Scott also argued that preregistration gives too much credit to a narrow kind of scientific work: hypothesis testing. Not all scientists work by figuring out in advance what questions they want to answer, she wrote, so preregistration would kill exploratory research.
Vazire acknowledged the concern that preregistration would limit researchers' ability to detect unexpected effects.
But, she said, "Many of us who push for preregistration say that's not true. You can. All you want. You just have to be honest about the fact that you're exploring and this was not planned."
Exploratory research, she said, can still be "super exciting and worth publishing," but researchers should be less confident in its results."The part of that criticism that is true and I think we need to be really, really clear about is that I will be less confident in that result," Vazire said.
"Almost everything I do is exploratory," she said. "I'm just now very upfront about the fact that this is a hypothesis that still needs to be tested and no conclusions should be drawn yet from it."
"Scientists are human beings"
Advocates of preregistration are quick to acknowledge that it's not a cure-all for the diseases of psychological science.
In 2011, the same year the ESP and false-positives papers came out, Dutch psychologist Diederik Stapel — whose work had shaped the field of social psychology — was suspended from Tilburg University for fabricating data in "dozens of studies," according to New Scientist. It was another significant blow, but of a different kind than the one for Bem, who seemed to really believe his results demonstrated ESP.

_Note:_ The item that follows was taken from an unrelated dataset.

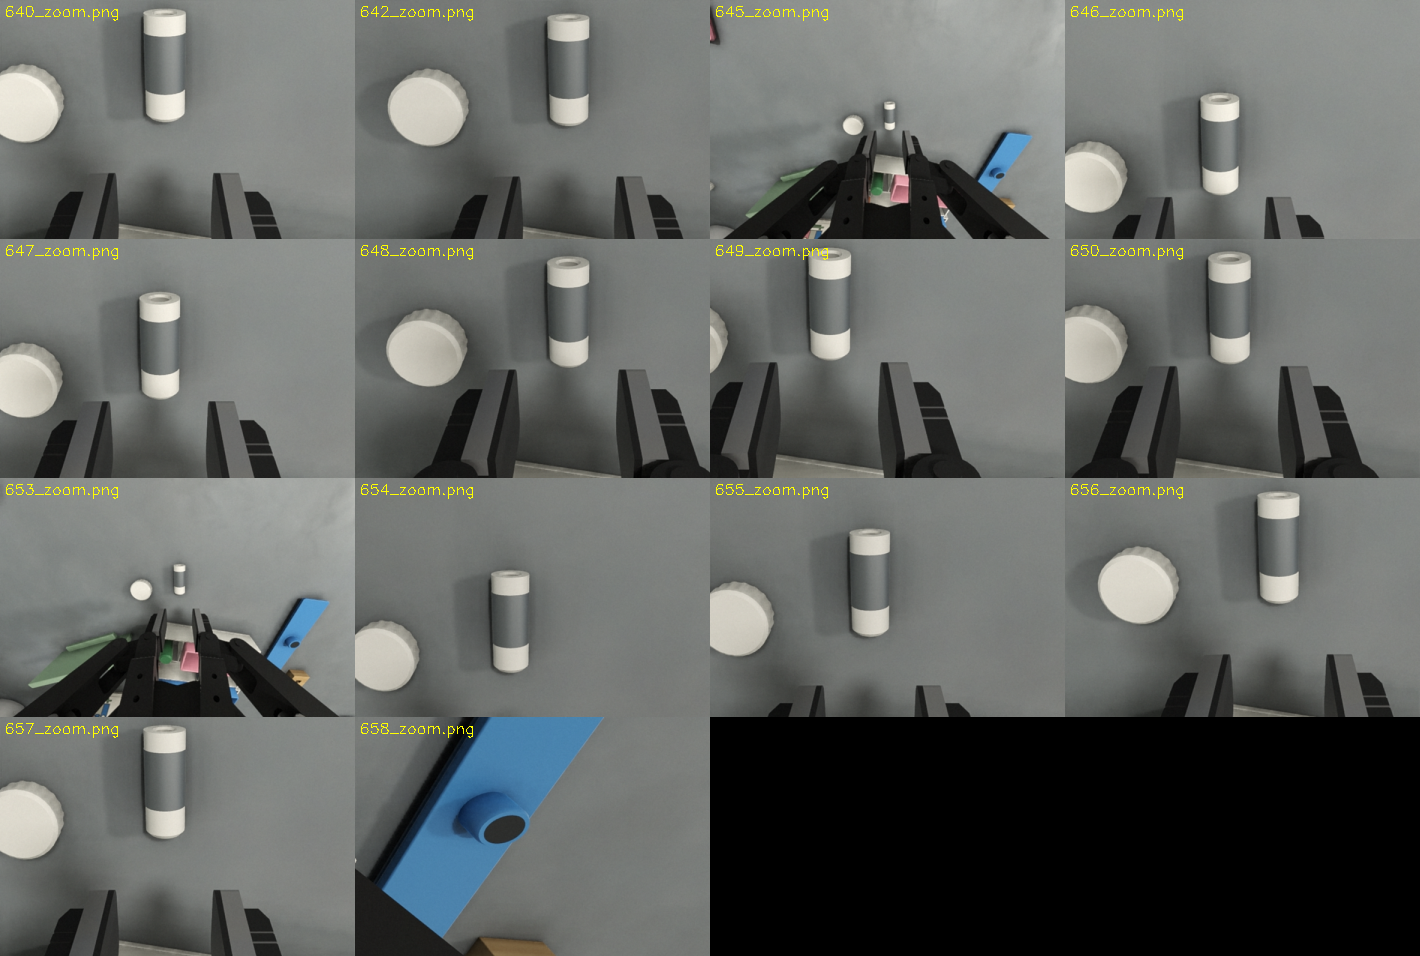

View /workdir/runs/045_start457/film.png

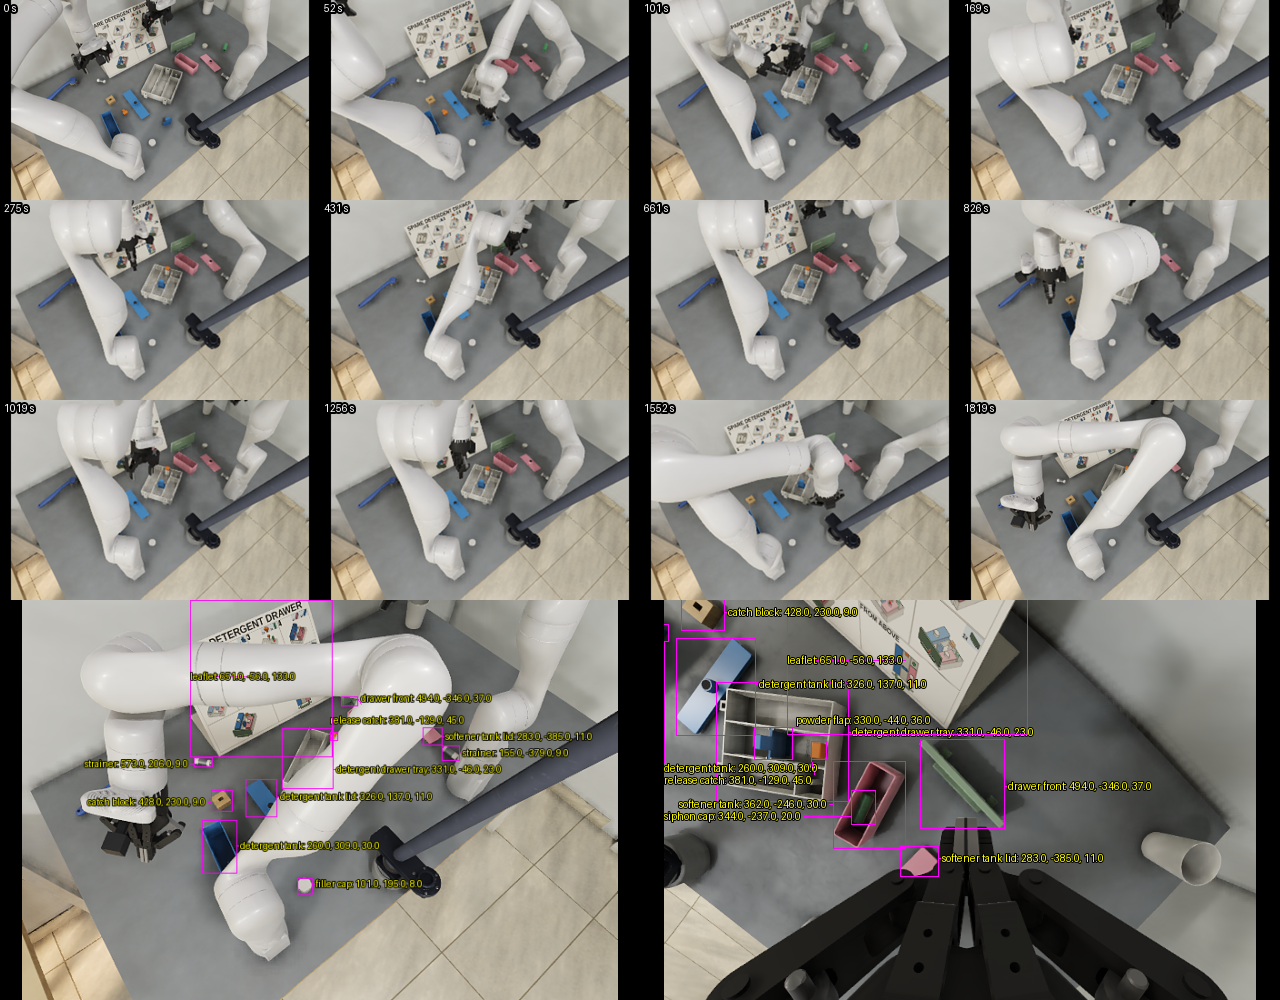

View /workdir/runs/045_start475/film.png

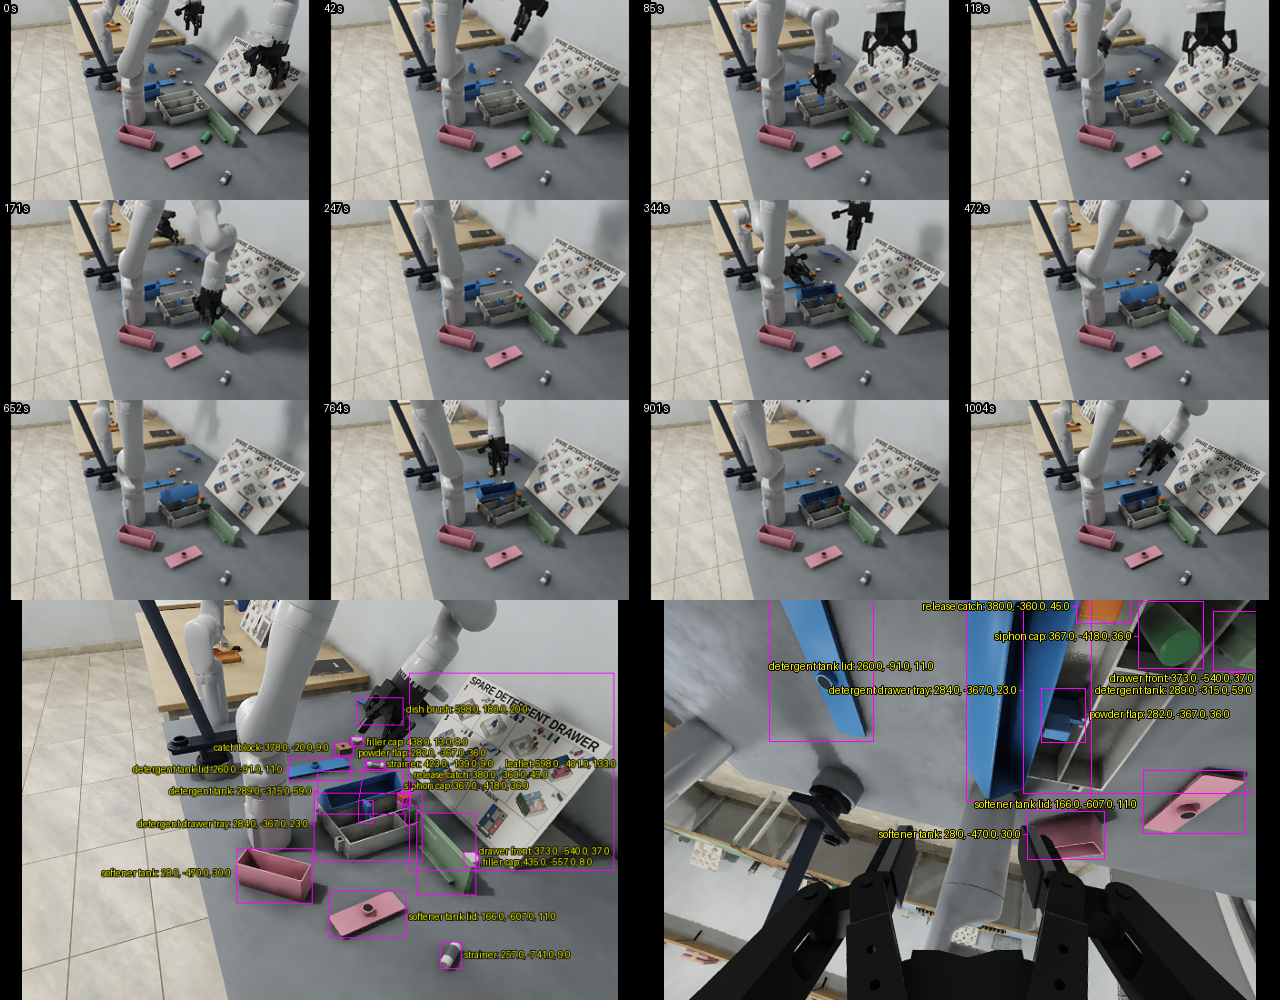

"Preregistration is not a good check against fraud," Srivastava said. "It's a good check against well-intentioned mistakes and a check against ordinary human biases and habits."
And, as Vazire pointed out, it's possible to preregister a study incompletely or incorrectly, such that the research still has far too many degrees of freedom. There are already examples of "preregistered" studies that reformists have criticized for lax and incomplete registration efforts.
For now, Srivastava said, the project for reformers is to continue to make the argument for preregistration as a route out of psychology's crisis, and convince their colleagues to follow along.
"One universal is that scientists are human beings," Srivastava said, "and human beings have biases and we have incentives and all these other things we have to check against."